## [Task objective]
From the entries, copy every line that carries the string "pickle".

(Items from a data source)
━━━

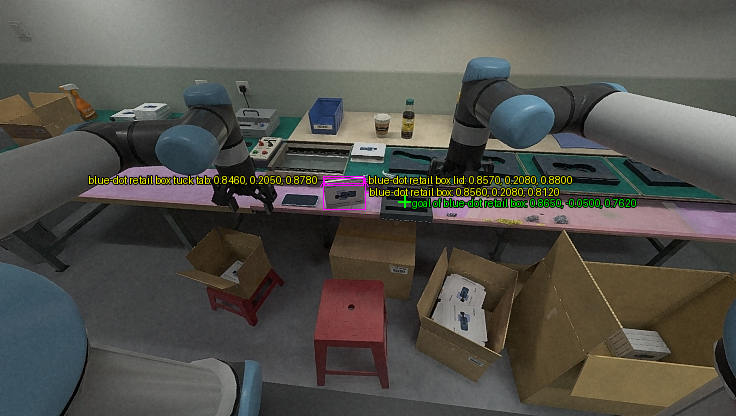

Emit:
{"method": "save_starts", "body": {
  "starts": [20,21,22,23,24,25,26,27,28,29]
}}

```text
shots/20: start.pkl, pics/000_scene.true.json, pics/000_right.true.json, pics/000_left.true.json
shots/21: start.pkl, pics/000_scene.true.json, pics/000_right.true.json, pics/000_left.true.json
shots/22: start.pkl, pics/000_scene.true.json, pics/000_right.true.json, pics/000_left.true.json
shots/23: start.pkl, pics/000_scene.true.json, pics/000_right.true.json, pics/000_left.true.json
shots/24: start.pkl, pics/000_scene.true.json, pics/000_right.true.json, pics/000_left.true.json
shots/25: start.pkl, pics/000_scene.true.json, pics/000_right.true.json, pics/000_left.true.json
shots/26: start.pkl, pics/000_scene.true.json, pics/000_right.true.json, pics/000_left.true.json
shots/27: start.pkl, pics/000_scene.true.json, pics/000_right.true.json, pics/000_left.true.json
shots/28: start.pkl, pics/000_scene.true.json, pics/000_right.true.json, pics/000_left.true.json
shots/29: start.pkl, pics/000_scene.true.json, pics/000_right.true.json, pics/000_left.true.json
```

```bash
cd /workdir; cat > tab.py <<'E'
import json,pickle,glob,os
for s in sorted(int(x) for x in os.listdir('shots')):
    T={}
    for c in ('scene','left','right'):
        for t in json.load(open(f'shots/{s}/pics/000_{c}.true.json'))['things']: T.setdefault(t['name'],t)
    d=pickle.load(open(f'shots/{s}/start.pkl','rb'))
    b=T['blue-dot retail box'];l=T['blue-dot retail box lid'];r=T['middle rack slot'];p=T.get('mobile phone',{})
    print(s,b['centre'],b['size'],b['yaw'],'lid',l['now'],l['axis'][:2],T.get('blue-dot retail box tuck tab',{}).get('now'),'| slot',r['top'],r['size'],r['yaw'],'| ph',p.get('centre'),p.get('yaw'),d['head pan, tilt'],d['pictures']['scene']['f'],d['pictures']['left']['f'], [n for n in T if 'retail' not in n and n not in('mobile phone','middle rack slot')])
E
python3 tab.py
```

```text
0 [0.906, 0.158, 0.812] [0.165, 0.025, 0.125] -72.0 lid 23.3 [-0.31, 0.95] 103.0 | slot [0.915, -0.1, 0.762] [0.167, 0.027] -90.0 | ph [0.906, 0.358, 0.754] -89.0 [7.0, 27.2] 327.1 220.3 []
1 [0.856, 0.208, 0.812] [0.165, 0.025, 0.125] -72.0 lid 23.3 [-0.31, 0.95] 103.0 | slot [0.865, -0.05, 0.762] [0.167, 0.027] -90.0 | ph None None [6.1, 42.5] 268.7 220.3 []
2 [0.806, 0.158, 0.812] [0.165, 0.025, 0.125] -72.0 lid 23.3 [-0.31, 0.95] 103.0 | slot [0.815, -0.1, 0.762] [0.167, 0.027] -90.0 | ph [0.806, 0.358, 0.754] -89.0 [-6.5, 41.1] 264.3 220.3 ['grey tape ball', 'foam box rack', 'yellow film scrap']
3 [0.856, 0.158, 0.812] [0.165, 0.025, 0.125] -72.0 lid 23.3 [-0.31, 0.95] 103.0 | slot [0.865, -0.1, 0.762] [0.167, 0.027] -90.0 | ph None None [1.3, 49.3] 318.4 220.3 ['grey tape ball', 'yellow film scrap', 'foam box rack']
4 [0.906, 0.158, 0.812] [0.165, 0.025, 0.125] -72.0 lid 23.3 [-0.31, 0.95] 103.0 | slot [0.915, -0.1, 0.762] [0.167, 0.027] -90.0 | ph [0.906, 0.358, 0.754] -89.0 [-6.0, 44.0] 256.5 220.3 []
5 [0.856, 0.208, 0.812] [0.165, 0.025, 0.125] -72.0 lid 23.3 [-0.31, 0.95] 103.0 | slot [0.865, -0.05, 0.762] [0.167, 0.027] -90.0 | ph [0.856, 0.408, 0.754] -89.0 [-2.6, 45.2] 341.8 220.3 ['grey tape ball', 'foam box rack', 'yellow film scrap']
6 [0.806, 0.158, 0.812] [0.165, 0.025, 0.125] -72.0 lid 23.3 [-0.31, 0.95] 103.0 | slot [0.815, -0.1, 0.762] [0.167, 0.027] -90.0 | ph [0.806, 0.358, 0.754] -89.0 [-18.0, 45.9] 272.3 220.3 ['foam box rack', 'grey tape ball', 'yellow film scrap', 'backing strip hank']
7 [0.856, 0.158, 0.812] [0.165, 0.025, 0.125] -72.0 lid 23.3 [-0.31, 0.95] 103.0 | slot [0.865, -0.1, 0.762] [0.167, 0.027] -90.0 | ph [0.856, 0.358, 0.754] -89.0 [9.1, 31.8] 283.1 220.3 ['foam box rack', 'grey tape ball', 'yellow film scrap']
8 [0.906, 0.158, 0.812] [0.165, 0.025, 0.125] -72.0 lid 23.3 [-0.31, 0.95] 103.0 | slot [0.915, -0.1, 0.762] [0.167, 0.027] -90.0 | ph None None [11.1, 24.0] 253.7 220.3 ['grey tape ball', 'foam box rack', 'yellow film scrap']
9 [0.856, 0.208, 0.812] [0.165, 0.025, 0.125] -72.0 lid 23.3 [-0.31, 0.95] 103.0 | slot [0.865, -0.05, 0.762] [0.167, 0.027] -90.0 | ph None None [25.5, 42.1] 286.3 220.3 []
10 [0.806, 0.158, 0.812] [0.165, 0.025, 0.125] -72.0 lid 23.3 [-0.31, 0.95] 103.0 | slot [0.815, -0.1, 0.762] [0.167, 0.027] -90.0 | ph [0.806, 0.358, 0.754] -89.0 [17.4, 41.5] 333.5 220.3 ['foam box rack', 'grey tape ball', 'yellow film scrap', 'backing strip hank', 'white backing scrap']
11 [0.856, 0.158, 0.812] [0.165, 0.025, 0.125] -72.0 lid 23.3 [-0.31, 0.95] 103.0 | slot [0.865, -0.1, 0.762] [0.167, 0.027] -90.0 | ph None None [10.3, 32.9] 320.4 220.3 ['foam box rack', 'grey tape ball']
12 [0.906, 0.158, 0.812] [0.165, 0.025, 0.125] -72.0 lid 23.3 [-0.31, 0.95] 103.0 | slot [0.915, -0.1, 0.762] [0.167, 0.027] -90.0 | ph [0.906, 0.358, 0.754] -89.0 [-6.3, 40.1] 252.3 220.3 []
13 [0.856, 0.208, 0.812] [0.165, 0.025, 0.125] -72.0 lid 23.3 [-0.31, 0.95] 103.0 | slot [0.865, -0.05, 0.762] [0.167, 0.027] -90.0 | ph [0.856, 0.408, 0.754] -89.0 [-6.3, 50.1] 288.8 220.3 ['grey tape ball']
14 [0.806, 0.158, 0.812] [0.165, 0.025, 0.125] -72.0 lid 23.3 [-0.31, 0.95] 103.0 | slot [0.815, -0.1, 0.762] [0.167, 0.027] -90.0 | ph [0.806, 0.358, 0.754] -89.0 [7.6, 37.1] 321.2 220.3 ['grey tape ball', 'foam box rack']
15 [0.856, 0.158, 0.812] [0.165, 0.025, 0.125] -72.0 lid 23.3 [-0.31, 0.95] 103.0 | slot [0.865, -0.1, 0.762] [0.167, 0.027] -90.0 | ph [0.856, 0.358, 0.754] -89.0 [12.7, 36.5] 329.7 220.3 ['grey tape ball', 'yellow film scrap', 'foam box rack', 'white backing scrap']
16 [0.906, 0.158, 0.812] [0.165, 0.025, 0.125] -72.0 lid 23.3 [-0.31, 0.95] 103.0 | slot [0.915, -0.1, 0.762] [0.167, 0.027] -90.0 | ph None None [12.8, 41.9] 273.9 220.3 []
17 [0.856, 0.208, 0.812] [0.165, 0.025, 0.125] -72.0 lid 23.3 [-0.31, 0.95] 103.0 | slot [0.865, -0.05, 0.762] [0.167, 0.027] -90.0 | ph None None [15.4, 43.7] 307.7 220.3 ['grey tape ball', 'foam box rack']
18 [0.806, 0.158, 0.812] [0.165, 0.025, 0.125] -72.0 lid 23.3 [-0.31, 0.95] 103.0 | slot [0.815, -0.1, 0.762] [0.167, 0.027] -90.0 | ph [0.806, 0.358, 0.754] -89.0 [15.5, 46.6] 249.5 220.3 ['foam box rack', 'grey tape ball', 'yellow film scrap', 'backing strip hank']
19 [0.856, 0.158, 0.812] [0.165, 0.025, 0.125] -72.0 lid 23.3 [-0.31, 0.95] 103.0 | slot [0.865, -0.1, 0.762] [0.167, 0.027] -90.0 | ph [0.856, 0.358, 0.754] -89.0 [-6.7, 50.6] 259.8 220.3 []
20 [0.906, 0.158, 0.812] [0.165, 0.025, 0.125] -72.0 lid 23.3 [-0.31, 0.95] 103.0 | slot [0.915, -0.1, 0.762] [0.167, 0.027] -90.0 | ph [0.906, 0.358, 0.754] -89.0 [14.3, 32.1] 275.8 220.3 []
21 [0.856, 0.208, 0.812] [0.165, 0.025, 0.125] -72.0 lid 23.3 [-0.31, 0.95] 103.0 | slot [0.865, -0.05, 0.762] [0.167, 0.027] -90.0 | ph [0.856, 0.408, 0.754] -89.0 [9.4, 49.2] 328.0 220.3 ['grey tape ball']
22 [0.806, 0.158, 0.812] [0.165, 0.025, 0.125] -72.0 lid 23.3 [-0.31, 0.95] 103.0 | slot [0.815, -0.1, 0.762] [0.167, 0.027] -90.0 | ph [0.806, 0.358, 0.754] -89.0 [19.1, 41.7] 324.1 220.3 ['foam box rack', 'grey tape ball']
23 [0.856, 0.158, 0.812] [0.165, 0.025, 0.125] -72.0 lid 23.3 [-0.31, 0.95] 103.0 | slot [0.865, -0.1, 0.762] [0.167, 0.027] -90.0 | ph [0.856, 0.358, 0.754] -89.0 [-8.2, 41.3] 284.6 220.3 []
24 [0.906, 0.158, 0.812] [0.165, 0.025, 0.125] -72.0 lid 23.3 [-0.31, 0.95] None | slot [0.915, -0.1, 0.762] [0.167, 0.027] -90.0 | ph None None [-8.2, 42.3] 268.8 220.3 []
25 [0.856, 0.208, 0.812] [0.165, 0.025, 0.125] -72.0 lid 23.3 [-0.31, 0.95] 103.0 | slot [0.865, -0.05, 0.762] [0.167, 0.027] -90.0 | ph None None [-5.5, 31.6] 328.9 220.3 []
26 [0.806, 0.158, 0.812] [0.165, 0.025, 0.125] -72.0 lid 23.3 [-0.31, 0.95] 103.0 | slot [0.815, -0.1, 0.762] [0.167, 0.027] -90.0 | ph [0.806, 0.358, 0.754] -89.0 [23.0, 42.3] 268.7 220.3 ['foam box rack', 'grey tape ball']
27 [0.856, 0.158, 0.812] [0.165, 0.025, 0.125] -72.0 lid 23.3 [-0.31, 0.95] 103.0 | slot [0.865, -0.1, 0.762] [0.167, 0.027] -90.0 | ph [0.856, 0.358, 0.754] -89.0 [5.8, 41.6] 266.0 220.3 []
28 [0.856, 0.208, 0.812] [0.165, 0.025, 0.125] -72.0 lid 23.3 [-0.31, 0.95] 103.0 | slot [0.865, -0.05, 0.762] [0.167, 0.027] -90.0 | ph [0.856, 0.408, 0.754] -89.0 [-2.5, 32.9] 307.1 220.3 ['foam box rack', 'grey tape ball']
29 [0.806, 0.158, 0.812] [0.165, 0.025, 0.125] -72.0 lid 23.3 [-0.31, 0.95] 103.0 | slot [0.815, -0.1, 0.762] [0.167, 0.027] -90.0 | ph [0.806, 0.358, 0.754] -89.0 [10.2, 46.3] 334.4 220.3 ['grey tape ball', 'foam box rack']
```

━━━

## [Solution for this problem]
import json,pickle,glob,os
    d=pickle.load(open(f'shots/{s}/start.pkl','rb'))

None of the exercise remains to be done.